だからこそ経営者はその心の置き場を求め、私は稲盛塾長のフィロソフィを日々、繰り返し学び、山あり谷ありの時、どういう心持になればよいのかを学んだうえで、日々の経営の山と谷に立ち向かい、「ああ、このことか」と実践するのです。

他にも坐禅を汲んだり、瞑想したりという経営者は多くいます。
若い友人の経営者も毎日通勤の行き帰りの時間、片道40分程度をブツブツ自分の心の中にある、あるいは頭の中にあることを吐き出しながら歩くそうです。それもそのブツブツをスマホに録音し、家や会社についた時に音声からディクテーション機能を使ってメモにして、こんなこと考えていたのかと確認するそうです。最初から書いたり、考えたりでなく、ウォーキングの合間であるからこそ、初めて頭や心の片隅に隠れているものが表れる。坐禅や瞑想は無にするということでしょうが、彼はすべてを吐き出すという心の持って行き方をしているそうで、私も何度か挑戦しています。

いずれにしてもワインバウム氏の話は当を得ていると思いますが、大事なのは「一喜一憂」しないこと。よく賭け事やスポーツ観戦で「歓声や溜息」がありますが、あれはストレス解消には良いと思います。でもその「結果」に囚われてで喜んだり怒ったりはいけません。かえってストレスは溜まります。勝ち続けることなんかありませんし、負け続けることもありません。そんなのは当たり前のこと。
経営も勝ち続けることはないし、負け続けることもない。あるのはどこで転機が来るか、潮目が来るかを見極め、行くべき時に良き、退くべき時に退く、良い精神状態、安定した心であればそれが執着なくできるのです。

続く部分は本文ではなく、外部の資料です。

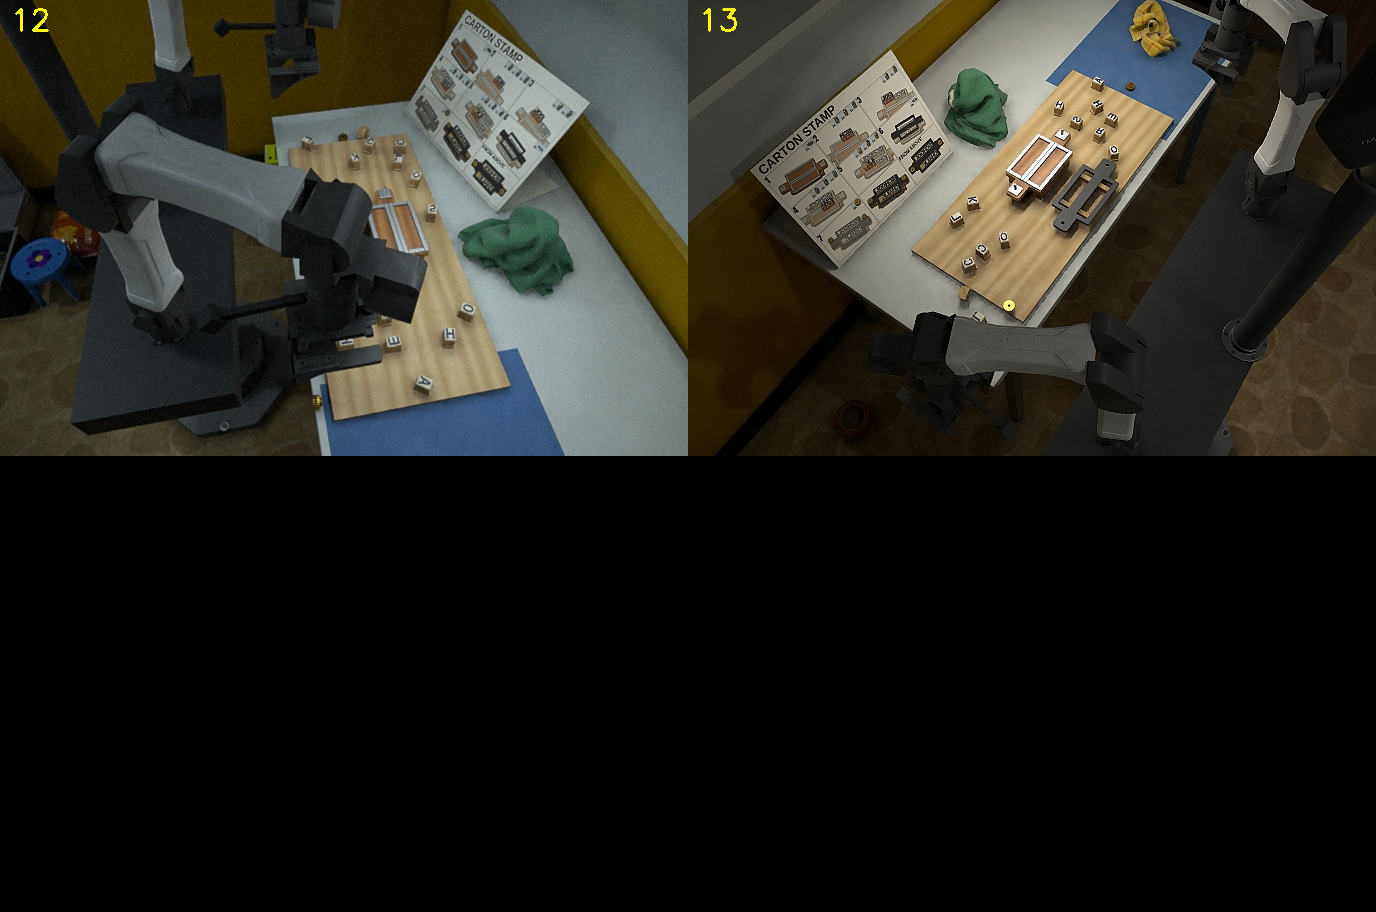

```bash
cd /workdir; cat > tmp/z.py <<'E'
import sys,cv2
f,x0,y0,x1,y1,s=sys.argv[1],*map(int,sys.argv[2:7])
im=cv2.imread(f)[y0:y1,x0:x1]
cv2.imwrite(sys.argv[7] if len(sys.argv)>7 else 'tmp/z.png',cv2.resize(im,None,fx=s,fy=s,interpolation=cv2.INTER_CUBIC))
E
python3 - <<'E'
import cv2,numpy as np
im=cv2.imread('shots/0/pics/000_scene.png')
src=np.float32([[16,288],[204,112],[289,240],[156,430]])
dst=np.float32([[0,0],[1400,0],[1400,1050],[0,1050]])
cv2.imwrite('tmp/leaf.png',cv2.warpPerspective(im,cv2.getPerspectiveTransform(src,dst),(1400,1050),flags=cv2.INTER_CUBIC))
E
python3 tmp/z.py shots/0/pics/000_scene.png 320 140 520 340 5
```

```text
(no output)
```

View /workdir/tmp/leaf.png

昭和の大横綱双葉山も安芸の海に70連勝を阻まれ、「未だ木鶏たりえず」といったという有名な話があります。

この話は

昔中国に闘鶏を訓練する名人がいました。その名人に王様が一羽の鶏の訓練を命じました。
10日経って王様が「どうだ使えるようになったか?」と尋ねると「まだまだです。今は殺気立って、しきりに敵を求めています」と答えました。
また10日して尋ねると「いや、まだです。他の鶏の声を聞いたり、気配を感じるとたちまち闘志をみなぎらせてしまいます」。
さらに10日経ち尋ねると「まだ駄目です。他の鶏を見ると睨みつけたり、いきり立ってしまいます」。
さらに10日経ち尋ねると「もう大丈夫です。他の鶏が幾ら鳴いても跳んでも動ずる敬拝がなく、木彫りの鶏のようです。徳が充実している証拠です。こうなればどんな鶏もかないません。姿を見ただけで逃げ出してしまうでしょう」。
実際に戦わせてみると、他の鶏は闘わずして逃げ出しました。

という故事から来ています。双葉山関もこの域に至っていないと言われたわけですが、それは心身ともに山、谷に一喜一憂しない心情こそ大切だと教えているように思うのです。